Esse fenômeno já vinha acontecendo por meio de acordos que tanto as Nações Unidas como os Estados nacionais individualmente vinham alinhavando com o COI e que dispunham acerca do respeito à Carta Olímpica. O Brasil, por exemplo, assim procedeu quando da apresentação de sua candidatura para sediar os Jogos Olímpicos de 2016. Depois, o município do Rio de Janeiro assinou com o COI o “Host City Contract”. Ambos continham cláusula expressa quanto à observância das disposições da Carta Olímpica.
Sei que não se trata de algo tão simples de se entender, até mesmo porque enseja incursões na teoria do Estado, da soberania nacional etc. Porém, se passarmos a tentar visualizar o direito com menos rótulos, menos apego à territorialidade estrita, começarmos a entender o fenômeno da desterritorialização do direito, do pluralismo jurídico e da transnacionalização sistêmica, bem, aí as coisas ficam mais claras.

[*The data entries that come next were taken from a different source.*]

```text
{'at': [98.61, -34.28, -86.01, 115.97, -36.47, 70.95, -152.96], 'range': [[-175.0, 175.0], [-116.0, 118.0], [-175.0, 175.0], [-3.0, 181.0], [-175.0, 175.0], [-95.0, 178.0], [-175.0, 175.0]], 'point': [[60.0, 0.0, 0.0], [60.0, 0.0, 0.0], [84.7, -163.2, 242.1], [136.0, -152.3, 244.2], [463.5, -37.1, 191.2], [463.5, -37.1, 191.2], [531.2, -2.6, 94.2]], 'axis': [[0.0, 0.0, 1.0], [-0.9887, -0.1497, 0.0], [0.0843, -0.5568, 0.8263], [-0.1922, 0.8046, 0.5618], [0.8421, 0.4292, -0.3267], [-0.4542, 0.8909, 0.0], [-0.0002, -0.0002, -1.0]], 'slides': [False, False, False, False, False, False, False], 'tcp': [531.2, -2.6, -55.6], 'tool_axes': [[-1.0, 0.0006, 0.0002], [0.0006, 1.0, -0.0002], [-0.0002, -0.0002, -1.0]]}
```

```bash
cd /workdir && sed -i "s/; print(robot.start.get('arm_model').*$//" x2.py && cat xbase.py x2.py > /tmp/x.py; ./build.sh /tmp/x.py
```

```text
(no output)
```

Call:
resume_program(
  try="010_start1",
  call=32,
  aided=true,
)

Para terminar, peço mais uma vez atenção ao trecho da Resolução da AGNU acerca da autonomia esportiva que transcrevi acima. A segunda parte daquele considerando diz que “toda a forma de discriminação é incompatível com o pertencimento ao movimento olímpico”. Há várias normas de Direito Internacional dos Direitos Humanos que tratam do esporte. Como ficaria, então, a relação do direito interno do Brasil com as normas internacionais que abordam o esporte enquanto direito fundamental? Trata-se de norma de status constitucional em nosso país? Vou tentar responder isso na nossa próxima coluna.